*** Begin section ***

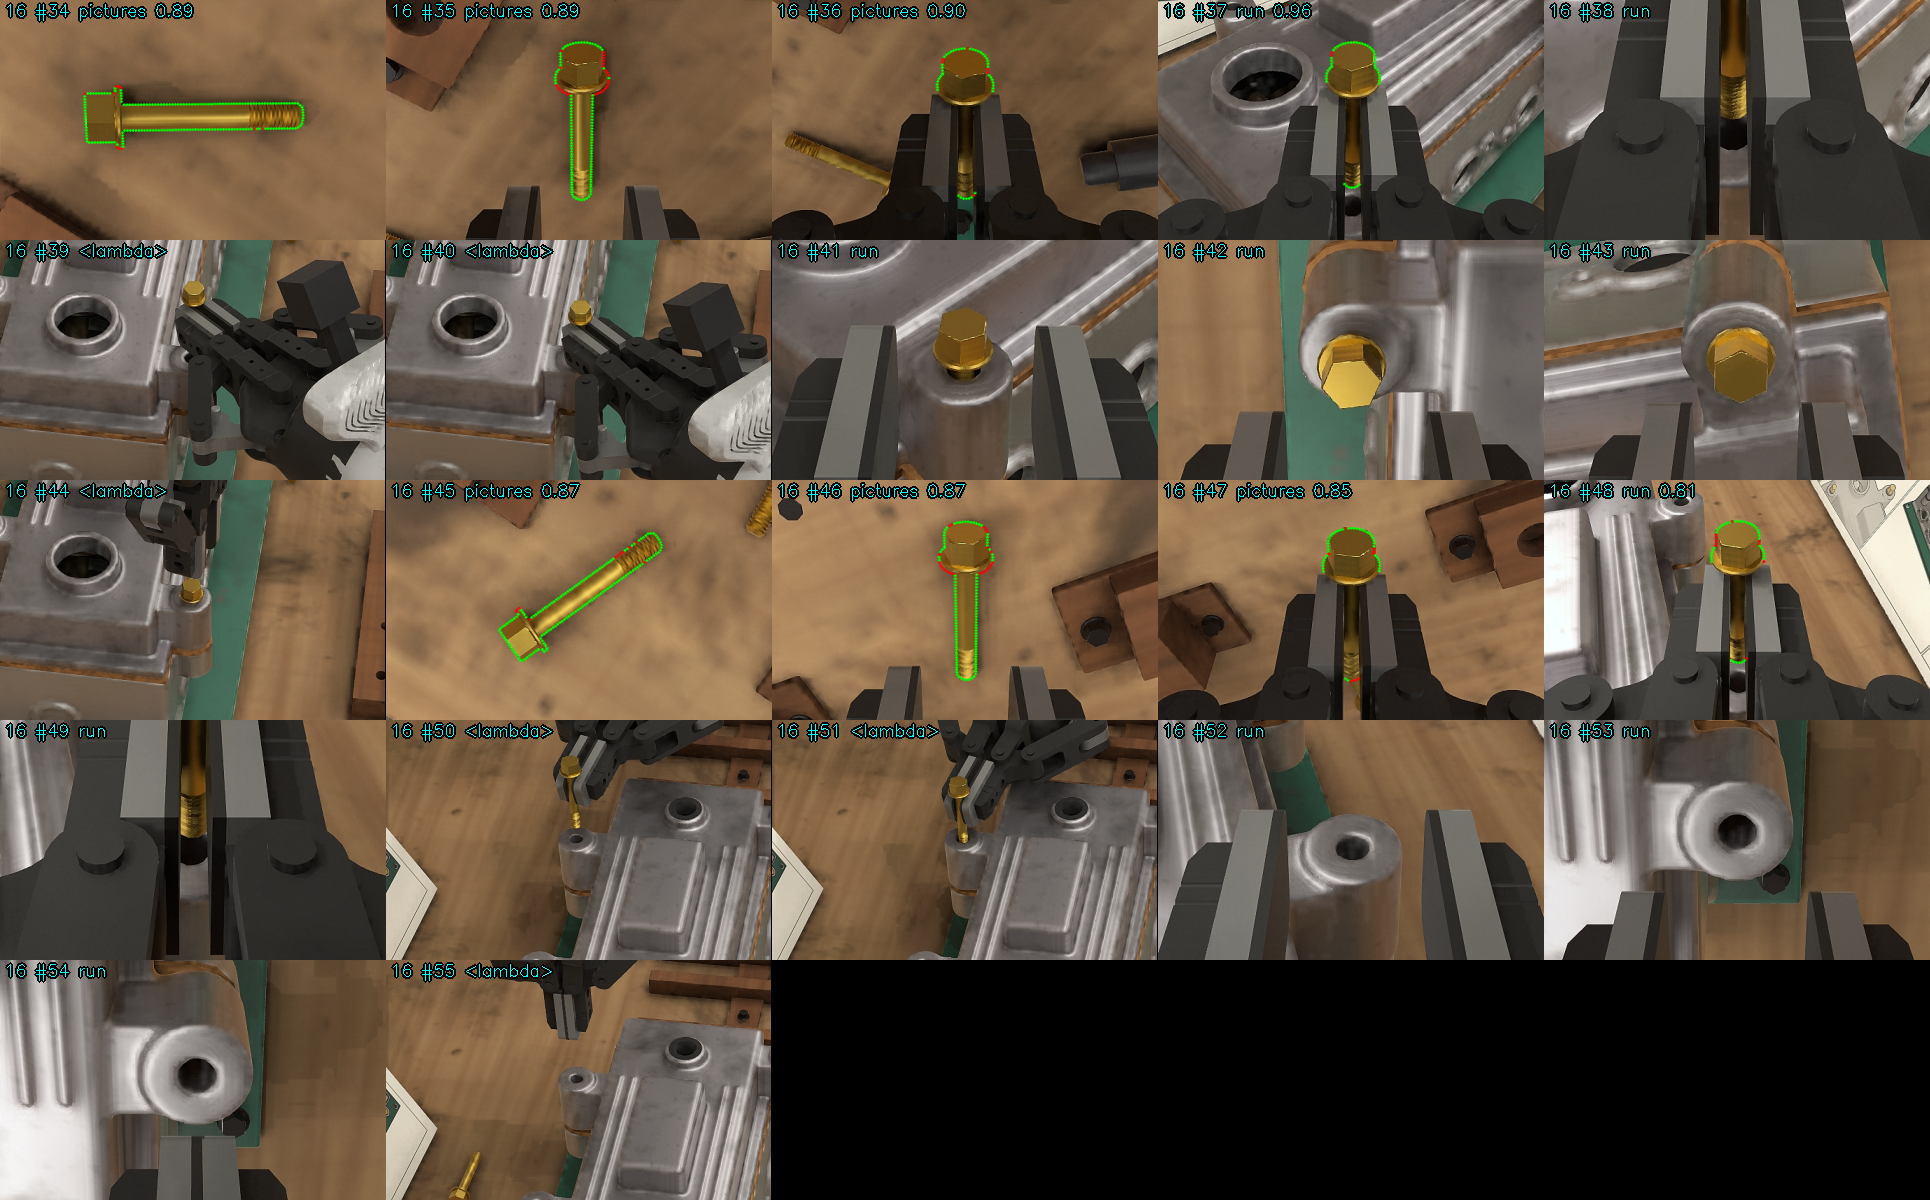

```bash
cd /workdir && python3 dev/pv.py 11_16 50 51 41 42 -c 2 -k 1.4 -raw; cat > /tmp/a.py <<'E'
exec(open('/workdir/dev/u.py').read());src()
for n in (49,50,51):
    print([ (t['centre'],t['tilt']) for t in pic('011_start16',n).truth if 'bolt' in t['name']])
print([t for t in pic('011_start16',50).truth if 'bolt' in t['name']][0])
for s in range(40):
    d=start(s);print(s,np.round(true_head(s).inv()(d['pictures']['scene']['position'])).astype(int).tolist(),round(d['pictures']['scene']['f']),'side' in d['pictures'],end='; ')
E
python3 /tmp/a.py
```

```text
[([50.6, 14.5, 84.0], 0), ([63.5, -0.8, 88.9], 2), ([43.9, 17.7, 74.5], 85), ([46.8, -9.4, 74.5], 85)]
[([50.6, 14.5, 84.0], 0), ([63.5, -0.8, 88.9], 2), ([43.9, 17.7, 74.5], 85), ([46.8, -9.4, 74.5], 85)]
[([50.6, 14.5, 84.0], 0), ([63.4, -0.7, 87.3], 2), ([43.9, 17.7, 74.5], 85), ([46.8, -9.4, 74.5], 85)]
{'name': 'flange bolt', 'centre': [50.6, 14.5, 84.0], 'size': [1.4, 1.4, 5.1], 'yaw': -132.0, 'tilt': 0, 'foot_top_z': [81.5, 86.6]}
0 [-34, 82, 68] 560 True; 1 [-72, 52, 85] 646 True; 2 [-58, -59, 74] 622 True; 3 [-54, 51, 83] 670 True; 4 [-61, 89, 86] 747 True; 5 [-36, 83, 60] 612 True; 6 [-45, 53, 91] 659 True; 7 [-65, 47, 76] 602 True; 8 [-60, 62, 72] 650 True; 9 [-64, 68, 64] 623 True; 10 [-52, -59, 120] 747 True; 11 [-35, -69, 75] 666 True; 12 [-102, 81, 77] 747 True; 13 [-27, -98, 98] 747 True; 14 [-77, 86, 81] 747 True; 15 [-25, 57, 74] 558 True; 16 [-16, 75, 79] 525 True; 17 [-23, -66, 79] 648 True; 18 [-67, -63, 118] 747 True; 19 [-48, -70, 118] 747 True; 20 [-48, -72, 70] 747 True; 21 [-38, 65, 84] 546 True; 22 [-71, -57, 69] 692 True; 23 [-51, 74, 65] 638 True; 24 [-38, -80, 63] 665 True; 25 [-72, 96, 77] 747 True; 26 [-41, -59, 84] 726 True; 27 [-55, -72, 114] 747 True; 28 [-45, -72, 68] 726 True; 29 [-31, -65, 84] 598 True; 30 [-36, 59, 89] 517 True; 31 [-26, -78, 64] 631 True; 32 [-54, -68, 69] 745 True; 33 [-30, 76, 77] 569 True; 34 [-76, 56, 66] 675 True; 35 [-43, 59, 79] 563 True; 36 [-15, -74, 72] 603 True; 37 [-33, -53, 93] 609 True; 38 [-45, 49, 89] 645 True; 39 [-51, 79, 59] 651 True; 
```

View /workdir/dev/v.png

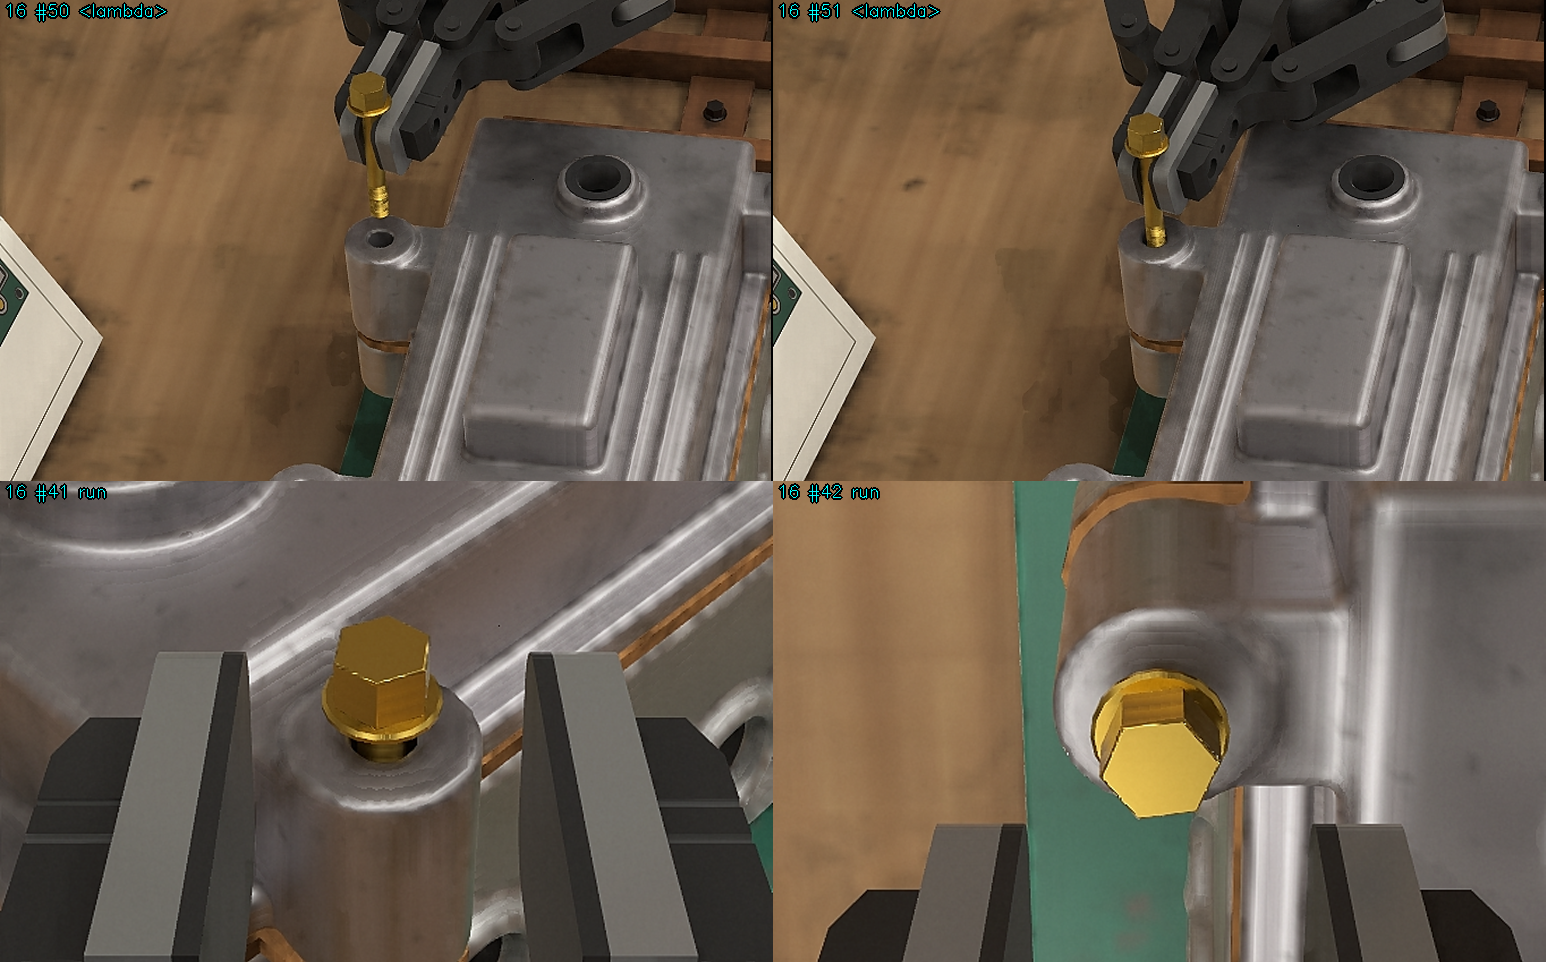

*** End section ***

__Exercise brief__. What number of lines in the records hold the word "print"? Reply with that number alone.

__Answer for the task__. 3